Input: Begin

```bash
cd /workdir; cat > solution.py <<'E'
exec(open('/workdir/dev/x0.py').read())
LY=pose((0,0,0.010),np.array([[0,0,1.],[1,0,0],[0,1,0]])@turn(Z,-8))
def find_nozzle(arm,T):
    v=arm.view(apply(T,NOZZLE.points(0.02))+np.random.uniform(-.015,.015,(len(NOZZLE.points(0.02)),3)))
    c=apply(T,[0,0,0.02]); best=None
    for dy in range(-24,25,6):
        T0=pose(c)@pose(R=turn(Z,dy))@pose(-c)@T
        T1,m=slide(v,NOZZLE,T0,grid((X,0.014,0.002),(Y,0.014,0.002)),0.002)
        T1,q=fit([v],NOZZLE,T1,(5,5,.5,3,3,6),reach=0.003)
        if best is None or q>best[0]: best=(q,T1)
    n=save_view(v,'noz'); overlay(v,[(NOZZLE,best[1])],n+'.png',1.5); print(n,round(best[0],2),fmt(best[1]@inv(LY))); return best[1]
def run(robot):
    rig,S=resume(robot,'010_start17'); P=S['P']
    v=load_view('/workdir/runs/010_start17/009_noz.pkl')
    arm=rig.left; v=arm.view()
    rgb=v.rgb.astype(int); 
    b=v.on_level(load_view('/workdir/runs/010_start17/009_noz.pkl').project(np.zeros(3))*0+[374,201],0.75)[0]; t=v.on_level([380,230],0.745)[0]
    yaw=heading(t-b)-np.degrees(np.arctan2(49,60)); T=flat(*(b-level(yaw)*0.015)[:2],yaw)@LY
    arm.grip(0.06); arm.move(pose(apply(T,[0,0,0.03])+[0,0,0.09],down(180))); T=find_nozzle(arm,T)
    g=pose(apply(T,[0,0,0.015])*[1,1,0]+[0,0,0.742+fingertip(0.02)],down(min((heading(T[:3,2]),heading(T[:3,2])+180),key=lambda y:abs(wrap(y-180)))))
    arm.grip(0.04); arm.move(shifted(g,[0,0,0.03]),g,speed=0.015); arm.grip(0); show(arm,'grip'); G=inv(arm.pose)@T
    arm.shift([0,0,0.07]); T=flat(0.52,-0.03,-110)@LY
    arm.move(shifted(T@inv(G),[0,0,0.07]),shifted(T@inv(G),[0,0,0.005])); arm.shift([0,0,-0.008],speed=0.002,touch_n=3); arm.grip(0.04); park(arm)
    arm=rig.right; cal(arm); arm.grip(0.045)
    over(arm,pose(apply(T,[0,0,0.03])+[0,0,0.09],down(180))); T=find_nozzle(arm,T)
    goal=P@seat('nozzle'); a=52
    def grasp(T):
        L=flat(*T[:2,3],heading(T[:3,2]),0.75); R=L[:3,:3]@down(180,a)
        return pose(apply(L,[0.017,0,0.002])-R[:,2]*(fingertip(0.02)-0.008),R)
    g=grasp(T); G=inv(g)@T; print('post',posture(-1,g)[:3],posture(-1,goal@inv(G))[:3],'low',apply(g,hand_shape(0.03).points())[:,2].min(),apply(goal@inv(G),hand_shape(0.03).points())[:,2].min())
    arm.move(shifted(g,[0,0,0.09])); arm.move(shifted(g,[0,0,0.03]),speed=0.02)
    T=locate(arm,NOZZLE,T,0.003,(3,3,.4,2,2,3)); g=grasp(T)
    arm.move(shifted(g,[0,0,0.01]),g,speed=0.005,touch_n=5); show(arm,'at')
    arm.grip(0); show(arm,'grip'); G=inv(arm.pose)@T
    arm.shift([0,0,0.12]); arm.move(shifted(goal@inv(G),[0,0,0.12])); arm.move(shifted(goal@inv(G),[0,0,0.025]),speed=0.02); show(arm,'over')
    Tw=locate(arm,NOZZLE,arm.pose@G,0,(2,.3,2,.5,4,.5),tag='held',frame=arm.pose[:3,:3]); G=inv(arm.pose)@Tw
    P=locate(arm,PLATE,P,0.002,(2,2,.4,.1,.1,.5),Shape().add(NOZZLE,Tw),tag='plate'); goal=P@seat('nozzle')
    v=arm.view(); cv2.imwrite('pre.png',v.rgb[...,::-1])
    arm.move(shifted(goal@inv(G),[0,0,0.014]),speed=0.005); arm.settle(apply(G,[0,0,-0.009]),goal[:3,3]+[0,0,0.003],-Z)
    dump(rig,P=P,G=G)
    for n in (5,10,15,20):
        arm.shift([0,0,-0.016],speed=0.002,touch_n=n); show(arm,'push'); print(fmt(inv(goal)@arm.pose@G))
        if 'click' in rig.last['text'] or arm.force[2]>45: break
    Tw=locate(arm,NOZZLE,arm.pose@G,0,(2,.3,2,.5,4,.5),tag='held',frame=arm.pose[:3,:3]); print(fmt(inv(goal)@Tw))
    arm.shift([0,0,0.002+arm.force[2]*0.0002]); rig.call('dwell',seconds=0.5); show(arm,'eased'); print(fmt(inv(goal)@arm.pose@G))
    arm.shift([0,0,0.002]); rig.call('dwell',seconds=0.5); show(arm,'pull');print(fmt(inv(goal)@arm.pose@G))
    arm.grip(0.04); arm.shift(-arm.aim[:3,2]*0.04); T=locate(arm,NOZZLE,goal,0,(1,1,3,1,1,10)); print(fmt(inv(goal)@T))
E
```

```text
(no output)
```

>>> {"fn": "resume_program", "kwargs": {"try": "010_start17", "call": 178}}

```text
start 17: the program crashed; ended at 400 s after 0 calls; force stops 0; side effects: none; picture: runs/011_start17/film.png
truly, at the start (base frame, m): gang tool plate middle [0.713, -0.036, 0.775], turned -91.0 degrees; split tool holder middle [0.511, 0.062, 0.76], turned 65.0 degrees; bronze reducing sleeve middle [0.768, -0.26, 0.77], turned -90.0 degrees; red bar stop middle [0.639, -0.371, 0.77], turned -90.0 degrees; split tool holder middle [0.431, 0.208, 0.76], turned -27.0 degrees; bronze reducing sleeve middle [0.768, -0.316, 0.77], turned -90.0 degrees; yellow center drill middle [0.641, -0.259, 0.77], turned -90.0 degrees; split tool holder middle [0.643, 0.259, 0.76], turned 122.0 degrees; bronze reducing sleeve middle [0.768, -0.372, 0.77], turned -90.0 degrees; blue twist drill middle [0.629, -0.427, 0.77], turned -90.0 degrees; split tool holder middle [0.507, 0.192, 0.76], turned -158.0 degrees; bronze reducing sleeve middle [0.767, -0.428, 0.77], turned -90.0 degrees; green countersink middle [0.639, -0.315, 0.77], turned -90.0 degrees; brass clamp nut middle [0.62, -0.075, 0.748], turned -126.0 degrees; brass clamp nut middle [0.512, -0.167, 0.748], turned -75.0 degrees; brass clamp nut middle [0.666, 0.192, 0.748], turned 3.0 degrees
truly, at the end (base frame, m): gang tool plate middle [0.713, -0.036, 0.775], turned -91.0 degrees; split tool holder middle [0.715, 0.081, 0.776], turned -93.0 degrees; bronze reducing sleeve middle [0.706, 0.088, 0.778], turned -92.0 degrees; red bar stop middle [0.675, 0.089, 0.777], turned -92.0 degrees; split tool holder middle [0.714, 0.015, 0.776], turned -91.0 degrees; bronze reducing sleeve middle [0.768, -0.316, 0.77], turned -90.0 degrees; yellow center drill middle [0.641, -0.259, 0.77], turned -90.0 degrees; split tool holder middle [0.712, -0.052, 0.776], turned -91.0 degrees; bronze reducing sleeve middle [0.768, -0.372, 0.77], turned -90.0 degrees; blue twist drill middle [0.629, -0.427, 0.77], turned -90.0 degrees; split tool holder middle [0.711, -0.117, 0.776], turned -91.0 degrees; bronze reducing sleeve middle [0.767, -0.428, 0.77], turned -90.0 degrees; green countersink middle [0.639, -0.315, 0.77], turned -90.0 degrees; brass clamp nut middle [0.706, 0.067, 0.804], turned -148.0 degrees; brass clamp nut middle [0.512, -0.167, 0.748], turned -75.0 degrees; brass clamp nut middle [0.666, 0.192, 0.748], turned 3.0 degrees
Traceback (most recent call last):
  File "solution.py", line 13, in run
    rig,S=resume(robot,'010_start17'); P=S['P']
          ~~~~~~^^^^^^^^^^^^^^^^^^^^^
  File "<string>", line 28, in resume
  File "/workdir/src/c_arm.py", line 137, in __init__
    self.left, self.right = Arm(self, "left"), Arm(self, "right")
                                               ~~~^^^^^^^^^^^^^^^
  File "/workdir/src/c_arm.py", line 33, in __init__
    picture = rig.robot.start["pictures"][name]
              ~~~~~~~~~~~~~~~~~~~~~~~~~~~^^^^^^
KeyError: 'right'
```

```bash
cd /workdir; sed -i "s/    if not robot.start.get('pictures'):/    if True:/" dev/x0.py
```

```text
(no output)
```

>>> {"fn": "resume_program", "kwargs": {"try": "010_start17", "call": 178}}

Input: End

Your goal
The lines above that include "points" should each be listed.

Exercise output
    v=arm.view(apply(T,NOZZLE.points(0.02))+np.random.uniform(-.015,.015,(len(NOZZLE.points(0.02)),3)))
    g=grasp(T); G=inv(g)@T; print('post',posture(-1,g)[:3],posture(-1,goal@inv(G))[:3],'low',apply(g,hand_shape(0.03).points())[:,2].min(),apply(goal@inv(G),hand_shape(0.03).points())[:,2].min())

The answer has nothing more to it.